Regardless of religious tradition or secular philosophy, we might keep in mind the words, “To whom much is given, much is required,” as we now regroup to better position ourselves and our community for the critical future actions required if we are to step out of a posture of complicity and capitulation toward one of engagement and full presence in the face of a newly refreshed version of American authoritarianism which now increasingly slides toward fascism.

Again, let me be clear:

I do not claim to have the answer. And I am not advocating for a single solution or response from our community.

But surely having consistent public voice and vision in this moment is required if we are to maintain our posture of commitment to what I thought were our core values and beliefs as a field of practice: Empowerment. Diversity of representation. Transparent governance and access to resources. Active and positive stewardship and deployment of capital toward the generation of more than financial returns alone.

If we are each going to be able to look at our reflection in the mirror in coming years, we must first reflect on one key question:

How are we called to show up in the face of rising authoritarianism of this time?

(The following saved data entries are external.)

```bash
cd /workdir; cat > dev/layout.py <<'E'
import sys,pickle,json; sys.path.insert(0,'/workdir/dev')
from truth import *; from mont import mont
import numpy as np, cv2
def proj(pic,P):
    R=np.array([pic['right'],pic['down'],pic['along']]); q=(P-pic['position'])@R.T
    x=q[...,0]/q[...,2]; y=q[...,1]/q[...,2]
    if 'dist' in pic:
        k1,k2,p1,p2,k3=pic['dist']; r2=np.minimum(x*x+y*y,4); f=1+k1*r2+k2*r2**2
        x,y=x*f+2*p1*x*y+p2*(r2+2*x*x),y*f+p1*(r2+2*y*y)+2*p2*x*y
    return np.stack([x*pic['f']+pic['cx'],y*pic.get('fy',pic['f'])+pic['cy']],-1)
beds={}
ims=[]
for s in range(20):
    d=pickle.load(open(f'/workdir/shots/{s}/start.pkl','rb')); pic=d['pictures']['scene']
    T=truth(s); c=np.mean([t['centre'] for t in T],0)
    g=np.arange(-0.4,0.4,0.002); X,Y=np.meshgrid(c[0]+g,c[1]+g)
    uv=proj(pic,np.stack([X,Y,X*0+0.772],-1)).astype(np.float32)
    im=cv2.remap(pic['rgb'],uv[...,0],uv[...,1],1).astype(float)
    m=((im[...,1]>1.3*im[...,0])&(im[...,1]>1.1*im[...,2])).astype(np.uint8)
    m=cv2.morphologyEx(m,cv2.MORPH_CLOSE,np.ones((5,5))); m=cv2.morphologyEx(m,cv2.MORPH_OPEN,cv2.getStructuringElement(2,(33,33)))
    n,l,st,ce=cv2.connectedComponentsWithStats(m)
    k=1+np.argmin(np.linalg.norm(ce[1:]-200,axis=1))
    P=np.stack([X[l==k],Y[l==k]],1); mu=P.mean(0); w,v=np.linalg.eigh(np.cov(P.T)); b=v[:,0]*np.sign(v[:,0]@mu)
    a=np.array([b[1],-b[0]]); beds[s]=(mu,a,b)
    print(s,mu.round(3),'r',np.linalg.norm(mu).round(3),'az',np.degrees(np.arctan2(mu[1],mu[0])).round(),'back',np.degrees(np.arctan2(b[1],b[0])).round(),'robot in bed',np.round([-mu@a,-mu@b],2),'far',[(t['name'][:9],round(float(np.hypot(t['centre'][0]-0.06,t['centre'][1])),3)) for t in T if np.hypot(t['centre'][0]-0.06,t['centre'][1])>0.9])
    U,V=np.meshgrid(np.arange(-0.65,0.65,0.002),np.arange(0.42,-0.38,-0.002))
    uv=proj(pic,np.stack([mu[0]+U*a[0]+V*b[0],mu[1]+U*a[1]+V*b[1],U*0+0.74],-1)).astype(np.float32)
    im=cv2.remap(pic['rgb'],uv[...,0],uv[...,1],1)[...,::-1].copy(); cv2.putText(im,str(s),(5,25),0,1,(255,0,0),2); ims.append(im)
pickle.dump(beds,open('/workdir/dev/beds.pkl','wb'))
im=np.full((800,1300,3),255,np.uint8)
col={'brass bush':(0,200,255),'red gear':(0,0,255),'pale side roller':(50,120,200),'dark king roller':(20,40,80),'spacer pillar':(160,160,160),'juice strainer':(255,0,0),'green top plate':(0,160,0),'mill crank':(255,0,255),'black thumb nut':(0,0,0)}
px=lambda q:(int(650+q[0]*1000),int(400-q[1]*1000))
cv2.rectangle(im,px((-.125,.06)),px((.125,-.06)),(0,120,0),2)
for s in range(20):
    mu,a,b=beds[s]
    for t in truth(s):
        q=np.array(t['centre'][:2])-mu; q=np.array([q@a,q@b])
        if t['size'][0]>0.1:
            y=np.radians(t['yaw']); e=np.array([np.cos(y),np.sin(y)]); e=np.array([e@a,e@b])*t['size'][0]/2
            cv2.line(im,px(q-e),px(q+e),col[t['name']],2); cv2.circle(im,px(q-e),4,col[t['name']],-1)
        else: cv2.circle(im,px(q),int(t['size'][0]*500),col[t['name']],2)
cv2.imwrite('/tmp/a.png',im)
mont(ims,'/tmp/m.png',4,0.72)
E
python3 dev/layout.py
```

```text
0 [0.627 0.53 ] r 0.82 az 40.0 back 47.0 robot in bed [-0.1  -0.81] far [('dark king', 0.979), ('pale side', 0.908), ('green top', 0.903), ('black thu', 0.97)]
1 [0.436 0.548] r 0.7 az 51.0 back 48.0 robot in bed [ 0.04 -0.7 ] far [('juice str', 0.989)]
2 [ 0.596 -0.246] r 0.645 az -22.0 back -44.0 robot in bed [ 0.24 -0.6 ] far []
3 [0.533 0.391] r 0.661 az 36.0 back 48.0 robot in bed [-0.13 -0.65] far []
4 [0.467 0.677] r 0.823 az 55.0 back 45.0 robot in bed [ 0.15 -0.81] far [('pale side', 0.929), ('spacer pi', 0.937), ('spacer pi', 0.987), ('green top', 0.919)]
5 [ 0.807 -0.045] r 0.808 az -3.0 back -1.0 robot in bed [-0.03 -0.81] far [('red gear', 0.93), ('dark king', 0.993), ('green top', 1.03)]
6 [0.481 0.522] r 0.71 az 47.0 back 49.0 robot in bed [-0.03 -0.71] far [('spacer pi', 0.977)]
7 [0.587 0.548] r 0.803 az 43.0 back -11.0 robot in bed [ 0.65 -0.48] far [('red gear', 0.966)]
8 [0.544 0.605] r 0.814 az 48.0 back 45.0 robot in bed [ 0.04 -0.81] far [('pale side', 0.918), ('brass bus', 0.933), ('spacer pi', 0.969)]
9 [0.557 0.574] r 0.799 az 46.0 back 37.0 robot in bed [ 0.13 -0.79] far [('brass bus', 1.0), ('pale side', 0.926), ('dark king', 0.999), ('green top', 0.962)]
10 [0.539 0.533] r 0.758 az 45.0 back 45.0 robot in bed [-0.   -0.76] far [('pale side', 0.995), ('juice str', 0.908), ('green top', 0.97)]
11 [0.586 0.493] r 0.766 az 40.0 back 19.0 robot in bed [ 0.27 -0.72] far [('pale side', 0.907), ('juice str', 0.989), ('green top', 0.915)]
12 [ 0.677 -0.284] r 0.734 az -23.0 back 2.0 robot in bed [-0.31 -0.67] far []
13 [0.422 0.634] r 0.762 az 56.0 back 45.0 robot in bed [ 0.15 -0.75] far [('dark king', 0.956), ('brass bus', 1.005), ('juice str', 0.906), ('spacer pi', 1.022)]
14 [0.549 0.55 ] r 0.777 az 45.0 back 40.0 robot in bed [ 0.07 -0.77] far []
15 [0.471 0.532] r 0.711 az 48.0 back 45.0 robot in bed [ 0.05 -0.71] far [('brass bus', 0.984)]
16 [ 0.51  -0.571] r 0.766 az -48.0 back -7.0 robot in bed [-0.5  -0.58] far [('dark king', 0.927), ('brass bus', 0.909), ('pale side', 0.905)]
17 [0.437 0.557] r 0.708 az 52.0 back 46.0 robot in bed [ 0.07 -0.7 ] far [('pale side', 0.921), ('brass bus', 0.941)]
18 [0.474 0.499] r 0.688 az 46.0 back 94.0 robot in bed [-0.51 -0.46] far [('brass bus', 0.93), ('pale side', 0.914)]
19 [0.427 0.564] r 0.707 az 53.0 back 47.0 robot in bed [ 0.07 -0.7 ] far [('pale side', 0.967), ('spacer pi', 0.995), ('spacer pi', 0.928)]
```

There is not a single “right” answer and that answer will itself no doubt continue to evolve in light of ongoing challenges, but I would ask each of us to step up and into a new, expanded understanding of how we are called to be present in support of our field, our colleagues, our stakeholder communities and our core values and mission.

In coming posts, I will explore the questions we must ask ourselves as we find our way forward. I will outline a bit of how I believe purpose driven organizations, impact investors and capital activists might consider showing up in the world, at this time and in this moment.

Whatever your response to this challenging moment, I believe we should each consider how best to step up our presence and voice, given this was the entire purpose of our field’s being created. 

“Impact” is our vocational calling card and the heart of the work in which we thought we were engaged; namely, to consistently promote and advance greater equity, justice, diversity and sustainability in the world through the active deployment of various types of capital and innovative management of organizations, whether nonprofit or for-profit. It is quite literally in our name:

Impact investing.

Otherwise, tell me this: How does our cause differ from the lobbying and positioning efforts of actors within traditional finance and corporate management who have left the field of play and battle now in exclusive pursuit of profit alone?